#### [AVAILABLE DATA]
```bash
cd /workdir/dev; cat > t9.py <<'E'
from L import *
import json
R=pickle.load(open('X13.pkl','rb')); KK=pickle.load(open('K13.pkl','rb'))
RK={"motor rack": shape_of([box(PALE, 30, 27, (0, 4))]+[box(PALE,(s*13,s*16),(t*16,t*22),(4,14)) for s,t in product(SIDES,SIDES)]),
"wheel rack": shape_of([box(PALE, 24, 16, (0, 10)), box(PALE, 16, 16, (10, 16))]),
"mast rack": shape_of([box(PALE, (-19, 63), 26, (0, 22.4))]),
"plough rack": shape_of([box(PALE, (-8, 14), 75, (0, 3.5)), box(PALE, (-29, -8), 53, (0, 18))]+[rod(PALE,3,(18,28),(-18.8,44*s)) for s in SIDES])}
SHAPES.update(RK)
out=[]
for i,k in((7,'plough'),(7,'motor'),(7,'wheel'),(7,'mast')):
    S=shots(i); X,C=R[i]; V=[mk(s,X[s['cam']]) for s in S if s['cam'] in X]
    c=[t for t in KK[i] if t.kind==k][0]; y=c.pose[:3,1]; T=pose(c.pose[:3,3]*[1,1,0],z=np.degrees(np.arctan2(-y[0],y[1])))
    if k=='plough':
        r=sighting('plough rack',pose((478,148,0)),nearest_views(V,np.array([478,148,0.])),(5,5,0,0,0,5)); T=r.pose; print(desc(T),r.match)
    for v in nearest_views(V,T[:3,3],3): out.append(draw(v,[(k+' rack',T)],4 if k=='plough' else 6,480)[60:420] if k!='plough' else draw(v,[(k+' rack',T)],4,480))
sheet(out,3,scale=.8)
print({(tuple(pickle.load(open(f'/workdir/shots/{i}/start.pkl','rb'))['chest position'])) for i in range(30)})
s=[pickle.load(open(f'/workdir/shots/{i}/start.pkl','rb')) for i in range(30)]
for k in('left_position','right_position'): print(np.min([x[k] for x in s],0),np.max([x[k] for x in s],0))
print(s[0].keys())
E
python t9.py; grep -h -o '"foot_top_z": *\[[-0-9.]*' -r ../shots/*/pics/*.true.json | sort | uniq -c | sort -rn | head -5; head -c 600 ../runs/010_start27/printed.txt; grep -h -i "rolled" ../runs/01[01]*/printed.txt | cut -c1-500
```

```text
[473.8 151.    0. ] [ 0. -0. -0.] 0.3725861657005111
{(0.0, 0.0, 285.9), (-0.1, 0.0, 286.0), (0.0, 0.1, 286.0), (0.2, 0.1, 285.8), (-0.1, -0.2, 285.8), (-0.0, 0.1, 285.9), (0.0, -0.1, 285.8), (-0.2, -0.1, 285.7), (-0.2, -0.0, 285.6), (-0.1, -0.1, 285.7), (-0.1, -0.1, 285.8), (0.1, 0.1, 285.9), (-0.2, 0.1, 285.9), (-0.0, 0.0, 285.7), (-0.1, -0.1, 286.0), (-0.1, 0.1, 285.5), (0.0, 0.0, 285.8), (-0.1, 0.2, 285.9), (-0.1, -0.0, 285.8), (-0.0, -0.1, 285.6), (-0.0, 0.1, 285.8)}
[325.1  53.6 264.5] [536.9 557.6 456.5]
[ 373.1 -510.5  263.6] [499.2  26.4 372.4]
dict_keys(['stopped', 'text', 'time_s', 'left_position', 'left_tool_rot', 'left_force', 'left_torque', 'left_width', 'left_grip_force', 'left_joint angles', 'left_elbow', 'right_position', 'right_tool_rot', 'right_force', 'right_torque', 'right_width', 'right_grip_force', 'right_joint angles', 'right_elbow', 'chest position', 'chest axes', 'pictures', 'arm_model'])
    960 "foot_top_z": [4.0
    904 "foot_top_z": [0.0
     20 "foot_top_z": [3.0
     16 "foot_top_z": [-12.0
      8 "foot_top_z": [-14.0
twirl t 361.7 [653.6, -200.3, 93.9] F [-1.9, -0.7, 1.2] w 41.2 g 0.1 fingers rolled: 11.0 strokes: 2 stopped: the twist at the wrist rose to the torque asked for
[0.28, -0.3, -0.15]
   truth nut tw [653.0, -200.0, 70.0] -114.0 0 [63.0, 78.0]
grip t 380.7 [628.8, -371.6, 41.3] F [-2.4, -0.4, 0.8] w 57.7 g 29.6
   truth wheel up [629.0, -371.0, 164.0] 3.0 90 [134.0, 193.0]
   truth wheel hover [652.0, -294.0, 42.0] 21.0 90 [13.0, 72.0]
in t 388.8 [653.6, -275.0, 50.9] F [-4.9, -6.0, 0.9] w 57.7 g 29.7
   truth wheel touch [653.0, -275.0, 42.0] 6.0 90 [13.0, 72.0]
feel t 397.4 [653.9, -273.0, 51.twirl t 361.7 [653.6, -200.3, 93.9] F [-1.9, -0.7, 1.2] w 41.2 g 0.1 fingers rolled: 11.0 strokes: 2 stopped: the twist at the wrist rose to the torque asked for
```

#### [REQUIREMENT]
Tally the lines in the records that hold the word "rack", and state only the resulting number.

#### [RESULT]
6